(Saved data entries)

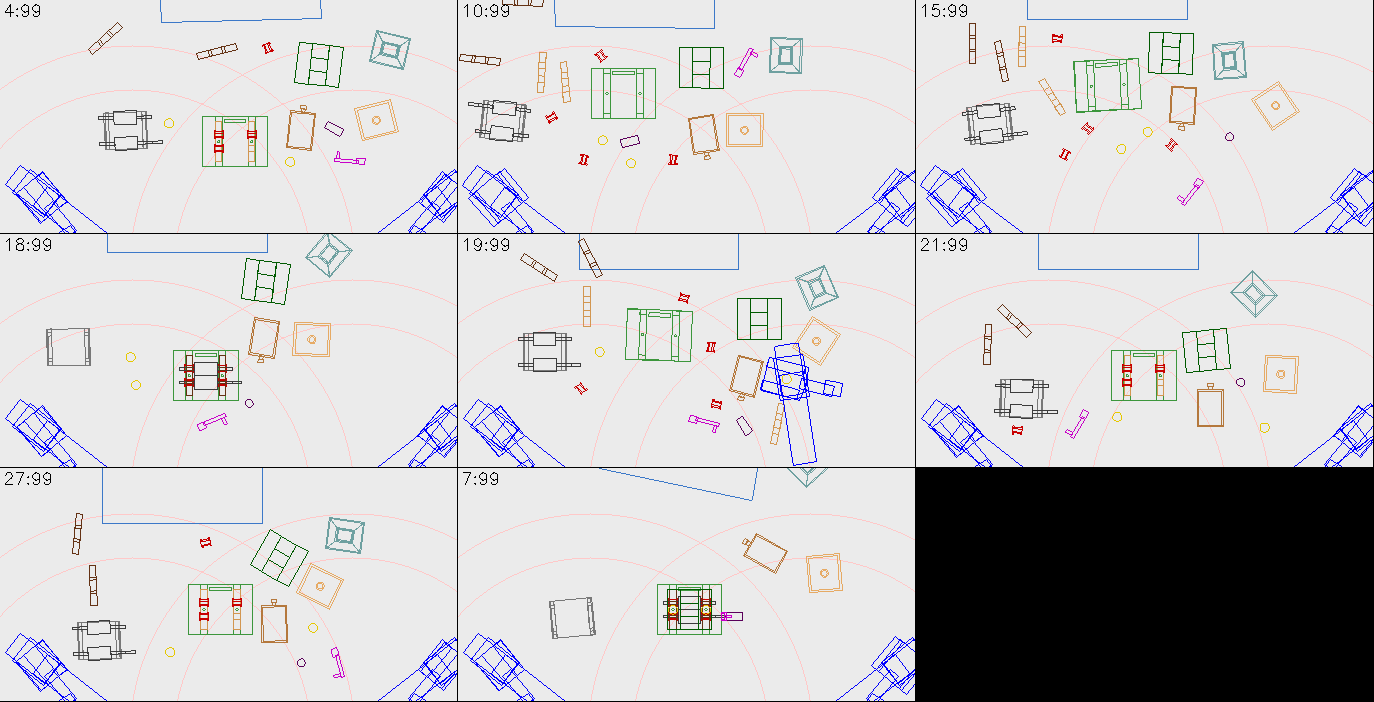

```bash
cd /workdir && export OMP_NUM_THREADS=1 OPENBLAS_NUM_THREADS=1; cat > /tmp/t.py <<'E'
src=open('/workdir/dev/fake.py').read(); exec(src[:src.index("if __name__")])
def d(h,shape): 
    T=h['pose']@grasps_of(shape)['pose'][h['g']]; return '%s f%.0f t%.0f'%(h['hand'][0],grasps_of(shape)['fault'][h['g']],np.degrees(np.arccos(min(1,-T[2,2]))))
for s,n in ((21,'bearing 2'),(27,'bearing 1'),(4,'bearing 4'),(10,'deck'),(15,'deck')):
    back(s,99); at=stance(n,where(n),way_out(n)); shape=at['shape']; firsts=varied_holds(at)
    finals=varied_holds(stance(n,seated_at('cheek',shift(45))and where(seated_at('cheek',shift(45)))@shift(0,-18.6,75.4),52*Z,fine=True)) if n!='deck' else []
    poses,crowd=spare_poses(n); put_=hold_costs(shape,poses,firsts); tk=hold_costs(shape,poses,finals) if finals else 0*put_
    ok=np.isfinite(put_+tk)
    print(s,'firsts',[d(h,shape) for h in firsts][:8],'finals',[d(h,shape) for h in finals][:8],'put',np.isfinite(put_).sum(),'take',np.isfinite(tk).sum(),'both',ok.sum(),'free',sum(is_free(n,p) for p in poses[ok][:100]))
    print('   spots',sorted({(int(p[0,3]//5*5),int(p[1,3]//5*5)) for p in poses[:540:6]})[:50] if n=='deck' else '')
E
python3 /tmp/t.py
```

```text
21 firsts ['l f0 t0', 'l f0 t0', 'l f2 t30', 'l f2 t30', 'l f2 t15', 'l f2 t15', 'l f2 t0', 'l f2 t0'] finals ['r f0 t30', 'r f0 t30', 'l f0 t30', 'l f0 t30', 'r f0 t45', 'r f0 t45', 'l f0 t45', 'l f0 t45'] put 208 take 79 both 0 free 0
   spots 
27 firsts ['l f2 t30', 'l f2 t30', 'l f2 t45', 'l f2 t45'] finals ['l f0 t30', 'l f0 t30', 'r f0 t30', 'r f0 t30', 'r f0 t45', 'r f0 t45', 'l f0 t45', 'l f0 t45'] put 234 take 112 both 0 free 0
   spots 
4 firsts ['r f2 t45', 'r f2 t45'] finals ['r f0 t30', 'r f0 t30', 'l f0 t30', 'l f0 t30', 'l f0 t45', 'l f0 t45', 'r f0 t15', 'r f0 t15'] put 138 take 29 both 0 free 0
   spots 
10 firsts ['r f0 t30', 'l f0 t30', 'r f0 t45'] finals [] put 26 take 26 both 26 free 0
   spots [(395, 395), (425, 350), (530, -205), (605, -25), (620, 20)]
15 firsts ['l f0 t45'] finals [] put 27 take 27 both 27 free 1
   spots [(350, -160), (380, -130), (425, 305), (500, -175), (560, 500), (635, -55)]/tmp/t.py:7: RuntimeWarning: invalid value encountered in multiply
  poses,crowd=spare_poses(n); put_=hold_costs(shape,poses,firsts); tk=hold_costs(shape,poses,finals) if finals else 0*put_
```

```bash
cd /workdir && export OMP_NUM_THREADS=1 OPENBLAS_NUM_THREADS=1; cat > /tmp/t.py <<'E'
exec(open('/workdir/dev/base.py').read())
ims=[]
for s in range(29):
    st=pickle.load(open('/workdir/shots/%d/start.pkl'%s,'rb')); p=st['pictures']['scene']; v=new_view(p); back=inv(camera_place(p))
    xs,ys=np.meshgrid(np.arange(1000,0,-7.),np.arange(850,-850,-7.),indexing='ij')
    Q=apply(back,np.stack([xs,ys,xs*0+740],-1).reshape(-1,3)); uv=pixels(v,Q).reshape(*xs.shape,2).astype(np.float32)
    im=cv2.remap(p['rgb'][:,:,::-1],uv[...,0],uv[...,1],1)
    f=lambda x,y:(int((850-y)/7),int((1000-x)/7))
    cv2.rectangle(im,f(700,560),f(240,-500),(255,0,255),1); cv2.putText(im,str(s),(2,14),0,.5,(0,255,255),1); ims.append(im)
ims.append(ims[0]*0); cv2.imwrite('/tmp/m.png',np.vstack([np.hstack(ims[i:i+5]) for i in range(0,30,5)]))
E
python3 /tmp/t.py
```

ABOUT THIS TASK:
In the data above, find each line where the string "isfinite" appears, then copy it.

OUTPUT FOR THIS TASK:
    ok=np.isfinite(put_+tk)
    print(s,'firsts',[d(h,shape) for h in firsts][:8],'finals',[d(h,shape) for h in finals][:8],'put',np.isfinite(put_).sum(),'take',np.isfinite(tk).sum(),'both',ok.sum(),'free',sum(is_free(n,p) for p in poses[ok][:100]))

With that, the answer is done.